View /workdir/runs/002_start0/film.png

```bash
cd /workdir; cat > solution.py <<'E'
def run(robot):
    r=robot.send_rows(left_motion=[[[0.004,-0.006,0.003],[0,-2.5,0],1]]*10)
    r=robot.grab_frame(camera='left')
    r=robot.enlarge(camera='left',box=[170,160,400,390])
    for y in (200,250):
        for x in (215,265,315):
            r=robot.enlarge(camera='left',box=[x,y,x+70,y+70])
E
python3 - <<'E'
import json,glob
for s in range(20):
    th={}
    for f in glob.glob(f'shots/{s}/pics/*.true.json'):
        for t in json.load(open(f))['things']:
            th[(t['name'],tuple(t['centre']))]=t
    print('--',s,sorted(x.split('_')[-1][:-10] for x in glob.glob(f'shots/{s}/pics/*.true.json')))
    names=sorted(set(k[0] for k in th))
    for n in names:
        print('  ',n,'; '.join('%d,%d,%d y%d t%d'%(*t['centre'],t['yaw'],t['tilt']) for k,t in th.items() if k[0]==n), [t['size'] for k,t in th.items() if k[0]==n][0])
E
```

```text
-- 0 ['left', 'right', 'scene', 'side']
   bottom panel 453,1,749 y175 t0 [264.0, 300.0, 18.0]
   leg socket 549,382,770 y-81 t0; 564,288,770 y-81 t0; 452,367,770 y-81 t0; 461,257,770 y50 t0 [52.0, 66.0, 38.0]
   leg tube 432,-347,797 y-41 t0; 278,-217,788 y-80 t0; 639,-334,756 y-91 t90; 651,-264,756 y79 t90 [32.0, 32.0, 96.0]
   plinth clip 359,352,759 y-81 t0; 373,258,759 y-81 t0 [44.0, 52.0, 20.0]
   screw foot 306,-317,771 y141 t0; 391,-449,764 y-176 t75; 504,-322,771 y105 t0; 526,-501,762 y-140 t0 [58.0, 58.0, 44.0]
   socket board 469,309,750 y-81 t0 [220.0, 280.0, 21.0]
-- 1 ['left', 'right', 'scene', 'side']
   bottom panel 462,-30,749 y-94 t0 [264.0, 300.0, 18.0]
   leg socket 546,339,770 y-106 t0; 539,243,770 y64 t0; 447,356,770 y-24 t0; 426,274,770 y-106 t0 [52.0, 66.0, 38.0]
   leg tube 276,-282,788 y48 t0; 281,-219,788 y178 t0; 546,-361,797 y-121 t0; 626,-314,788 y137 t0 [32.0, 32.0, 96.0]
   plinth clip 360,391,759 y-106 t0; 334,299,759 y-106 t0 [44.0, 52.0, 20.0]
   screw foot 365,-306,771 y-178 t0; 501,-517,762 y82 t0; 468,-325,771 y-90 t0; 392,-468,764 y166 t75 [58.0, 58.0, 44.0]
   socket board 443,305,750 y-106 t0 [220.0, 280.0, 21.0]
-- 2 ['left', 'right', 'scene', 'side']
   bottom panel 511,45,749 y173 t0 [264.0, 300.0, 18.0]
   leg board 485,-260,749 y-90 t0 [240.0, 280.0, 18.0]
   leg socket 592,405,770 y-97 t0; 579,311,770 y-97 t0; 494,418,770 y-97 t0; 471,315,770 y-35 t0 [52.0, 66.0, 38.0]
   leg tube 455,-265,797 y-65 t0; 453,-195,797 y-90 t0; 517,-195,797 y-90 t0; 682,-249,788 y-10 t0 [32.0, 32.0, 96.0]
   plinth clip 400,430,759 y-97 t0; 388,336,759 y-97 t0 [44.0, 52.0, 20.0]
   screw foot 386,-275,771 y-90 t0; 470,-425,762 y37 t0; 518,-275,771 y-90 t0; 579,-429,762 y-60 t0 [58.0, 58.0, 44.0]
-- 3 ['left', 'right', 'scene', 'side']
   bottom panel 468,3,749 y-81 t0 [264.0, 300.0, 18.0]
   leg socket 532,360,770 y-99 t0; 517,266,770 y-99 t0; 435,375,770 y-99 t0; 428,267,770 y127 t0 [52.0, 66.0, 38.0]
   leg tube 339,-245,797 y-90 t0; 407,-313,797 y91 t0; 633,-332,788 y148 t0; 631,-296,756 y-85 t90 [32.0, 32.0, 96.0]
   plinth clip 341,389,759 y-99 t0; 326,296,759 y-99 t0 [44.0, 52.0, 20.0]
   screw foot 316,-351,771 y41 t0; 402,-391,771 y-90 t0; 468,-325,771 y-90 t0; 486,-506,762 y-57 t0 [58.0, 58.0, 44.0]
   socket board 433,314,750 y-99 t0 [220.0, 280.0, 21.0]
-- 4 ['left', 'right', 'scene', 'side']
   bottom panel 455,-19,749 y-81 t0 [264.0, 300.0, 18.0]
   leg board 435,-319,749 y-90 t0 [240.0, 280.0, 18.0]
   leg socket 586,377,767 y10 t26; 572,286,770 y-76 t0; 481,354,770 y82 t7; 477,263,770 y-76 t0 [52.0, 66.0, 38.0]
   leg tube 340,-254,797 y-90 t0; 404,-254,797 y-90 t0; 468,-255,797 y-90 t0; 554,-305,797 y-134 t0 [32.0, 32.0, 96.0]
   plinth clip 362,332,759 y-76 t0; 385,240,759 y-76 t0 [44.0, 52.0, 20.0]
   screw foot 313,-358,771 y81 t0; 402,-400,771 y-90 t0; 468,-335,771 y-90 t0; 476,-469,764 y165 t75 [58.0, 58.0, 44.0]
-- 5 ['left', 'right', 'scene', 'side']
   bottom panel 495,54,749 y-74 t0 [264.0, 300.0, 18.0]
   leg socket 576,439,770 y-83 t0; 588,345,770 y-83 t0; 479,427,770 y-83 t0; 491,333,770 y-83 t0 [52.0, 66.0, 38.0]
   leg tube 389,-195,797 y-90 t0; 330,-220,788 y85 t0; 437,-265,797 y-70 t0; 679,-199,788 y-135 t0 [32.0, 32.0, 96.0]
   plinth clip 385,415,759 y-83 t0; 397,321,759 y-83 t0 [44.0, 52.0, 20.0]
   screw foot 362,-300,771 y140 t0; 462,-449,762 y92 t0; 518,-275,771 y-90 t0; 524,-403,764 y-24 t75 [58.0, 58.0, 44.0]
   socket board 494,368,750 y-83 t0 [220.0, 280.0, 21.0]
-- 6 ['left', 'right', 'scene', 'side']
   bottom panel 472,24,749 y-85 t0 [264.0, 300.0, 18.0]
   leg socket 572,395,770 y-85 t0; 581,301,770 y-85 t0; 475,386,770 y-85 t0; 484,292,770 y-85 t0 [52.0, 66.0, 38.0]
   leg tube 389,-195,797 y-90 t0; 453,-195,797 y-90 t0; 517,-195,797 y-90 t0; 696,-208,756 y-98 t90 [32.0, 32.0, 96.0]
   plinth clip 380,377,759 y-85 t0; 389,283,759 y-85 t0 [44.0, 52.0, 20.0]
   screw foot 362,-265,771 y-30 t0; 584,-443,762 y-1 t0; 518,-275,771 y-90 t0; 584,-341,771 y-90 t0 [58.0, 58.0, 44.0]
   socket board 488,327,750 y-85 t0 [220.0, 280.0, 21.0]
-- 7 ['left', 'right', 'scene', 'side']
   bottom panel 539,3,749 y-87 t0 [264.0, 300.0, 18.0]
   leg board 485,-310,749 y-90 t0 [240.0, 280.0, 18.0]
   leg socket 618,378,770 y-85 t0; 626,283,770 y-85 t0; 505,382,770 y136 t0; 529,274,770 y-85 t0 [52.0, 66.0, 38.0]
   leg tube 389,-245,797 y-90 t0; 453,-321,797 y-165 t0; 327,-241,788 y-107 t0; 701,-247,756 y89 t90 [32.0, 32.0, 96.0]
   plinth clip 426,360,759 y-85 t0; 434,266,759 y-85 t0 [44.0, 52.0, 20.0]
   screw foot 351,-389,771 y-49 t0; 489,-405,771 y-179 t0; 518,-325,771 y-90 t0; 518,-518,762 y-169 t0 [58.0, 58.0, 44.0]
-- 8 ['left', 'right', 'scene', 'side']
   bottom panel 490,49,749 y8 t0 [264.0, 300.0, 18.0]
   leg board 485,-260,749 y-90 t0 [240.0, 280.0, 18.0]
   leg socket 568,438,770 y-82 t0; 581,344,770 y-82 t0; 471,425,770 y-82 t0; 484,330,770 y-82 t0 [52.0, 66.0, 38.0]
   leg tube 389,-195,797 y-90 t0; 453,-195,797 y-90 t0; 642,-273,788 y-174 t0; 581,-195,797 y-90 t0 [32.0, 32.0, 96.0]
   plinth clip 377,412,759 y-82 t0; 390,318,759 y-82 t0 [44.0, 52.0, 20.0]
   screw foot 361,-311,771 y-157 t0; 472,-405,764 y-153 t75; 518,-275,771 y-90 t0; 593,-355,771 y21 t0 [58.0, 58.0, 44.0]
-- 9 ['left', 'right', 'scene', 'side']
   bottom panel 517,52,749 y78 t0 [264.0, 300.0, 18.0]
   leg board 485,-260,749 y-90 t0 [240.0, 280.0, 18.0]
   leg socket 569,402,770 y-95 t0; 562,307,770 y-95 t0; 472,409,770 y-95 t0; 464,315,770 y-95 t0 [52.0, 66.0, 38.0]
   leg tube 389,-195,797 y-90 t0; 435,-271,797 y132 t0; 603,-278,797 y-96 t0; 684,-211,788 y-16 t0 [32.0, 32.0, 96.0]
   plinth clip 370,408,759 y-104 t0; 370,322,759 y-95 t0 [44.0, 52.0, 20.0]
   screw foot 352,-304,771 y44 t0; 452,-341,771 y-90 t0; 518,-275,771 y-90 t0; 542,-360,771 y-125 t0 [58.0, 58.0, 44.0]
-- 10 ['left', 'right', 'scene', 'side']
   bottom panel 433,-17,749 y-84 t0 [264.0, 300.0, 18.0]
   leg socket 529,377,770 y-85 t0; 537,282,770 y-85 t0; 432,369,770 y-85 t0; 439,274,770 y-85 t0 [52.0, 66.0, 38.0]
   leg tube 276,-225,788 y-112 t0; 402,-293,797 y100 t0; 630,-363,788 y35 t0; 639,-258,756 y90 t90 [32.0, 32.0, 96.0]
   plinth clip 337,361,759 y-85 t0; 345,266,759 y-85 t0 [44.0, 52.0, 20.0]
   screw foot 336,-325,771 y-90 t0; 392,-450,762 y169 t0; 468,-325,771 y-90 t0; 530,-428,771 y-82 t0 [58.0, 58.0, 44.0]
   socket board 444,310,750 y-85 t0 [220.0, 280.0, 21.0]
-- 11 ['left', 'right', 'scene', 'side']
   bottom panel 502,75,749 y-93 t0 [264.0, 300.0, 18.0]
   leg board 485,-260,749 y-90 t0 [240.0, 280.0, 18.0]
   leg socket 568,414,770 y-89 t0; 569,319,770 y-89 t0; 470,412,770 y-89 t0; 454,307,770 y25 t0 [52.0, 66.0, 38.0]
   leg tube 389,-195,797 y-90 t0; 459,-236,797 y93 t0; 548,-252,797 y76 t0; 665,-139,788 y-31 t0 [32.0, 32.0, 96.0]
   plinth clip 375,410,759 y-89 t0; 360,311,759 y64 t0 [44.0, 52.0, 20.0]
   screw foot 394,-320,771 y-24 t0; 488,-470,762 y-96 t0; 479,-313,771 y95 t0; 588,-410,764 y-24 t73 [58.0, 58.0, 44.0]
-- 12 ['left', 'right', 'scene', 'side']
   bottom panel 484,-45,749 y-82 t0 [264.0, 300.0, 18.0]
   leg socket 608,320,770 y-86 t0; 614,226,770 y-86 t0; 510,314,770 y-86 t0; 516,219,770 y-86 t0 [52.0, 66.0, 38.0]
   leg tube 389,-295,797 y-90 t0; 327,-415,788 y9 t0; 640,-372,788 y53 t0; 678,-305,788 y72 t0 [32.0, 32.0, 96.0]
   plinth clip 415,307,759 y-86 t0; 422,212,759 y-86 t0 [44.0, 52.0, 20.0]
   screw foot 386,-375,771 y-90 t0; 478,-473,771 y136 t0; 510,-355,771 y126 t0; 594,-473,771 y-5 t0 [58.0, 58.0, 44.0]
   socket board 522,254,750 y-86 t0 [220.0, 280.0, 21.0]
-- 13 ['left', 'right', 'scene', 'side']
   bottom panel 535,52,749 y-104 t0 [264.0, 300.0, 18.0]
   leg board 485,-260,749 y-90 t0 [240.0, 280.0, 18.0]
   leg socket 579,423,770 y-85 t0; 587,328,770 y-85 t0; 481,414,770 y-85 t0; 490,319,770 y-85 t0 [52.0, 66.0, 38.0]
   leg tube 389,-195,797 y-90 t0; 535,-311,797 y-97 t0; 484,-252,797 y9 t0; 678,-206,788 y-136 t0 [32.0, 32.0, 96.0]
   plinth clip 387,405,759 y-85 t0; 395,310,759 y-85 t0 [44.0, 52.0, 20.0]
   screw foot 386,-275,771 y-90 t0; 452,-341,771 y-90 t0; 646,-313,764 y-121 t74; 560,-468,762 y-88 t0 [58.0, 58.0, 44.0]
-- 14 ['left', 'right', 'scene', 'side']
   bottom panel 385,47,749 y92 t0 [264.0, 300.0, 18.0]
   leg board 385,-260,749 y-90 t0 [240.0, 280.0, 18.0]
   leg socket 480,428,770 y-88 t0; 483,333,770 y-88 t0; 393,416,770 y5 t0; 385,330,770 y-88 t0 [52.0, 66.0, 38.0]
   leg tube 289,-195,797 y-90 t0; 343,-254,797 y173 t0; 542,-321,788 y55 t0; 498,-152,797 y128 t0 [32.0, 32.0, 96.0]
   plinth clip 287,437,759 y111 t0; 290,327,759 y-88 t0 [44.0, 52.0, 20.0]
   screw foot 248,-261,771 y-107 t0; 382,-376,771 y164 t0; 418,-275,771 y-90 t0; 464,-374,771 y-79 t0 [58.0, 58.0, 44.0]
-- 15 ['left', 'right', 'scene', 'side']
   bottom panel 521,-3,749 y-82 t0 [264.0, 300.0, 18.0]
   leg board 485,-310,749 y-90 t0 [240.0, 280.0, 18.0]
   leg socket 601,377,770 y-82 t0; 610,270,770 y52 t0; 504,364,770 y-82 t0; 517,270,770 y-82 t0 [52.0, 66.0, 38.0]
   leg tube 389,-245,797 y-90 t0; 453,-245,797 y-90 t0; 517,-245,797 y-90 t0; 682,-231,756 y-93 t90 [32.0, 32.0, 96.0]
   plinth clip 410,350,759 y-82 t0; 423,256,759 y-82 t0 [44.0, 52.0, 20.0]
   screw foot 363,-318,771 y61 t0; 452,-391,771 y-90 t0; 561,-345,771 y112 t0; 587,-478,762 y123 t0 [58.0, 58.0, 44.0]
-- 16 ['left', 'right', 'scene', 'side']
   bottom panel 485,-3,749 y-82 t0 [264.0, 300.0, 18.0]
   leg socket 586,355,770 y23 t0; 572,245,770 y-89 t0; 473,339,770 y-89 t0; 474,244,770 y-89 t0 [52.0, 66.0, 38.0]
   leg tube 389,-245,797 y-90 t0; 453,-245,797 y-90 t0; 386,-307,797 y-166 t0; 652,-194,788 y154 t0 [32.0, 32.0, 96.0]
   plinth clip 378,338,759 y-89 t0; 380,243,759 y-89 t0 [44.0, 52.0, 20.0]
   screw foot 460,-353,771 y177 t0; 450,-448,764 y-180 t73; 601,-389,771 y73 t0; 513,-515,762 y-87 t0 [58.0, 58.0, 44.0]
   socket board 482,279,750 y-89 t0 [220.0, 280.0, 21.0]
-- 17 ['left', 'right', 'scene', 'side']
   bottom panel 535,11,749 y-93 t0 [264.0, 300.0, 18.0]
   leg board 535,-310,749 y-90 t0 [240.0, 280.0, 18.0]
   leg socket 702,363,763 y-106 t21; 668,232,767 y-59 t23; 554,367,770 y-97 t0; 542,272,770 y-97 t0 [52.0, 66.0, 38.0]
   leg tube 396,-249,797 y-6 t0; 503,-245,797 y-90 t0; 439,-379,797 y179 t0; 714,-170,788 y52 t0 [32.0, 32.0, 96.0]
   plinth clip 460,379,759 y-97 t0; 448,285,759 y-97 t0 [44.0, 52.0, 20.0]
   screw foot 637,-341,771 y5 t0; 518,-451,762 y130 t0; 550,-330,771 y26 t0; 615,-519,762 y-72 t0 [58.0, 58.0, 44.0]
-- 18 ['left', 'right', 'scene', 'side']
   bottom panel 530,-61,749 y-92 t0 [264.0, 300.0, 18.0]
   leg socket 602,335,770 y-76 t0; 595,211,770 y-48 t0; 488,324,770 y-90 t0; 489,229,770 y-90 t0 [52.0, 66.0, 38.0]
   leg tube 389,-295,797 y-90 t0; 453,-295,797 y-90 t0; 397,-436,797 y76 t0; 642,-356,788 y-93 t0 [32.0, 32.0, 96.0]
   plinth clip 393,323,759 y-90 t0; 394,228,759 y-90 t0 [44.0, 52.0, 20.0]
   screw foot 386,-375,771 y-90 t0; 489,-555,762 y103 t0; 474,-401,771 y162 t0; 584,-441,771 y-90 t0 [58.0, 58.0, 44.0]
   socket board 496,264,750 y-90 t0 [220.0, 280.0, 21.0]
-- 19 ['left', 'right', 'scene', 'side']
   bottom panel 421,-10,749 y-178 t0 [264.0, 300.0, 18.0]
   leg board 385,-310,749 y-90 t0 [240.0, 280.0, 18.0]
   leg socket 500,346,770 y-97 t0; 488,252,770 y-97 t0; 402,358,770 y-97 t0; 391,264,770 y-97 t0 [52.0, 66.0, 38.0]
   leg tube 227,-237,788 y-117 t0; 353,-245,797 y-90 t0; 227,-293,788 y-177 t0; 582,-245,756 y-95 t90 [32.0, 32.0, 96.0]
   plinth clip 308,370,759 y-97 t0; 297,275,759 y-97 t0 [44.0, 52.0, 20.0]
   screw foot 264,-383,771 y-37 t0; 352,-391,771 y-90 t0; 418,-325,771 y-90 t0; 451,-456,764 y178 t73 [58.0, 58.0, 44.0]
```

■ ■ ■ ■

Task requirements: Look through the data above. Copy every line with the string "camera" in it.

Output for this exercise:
    r=robot.grab_frame(camera='left')
    r=robot.enlarge(camera='left',box=[170,160,400,390])
            r=robot.enlarge(camera='left',box=[x,y,x+70,y+70])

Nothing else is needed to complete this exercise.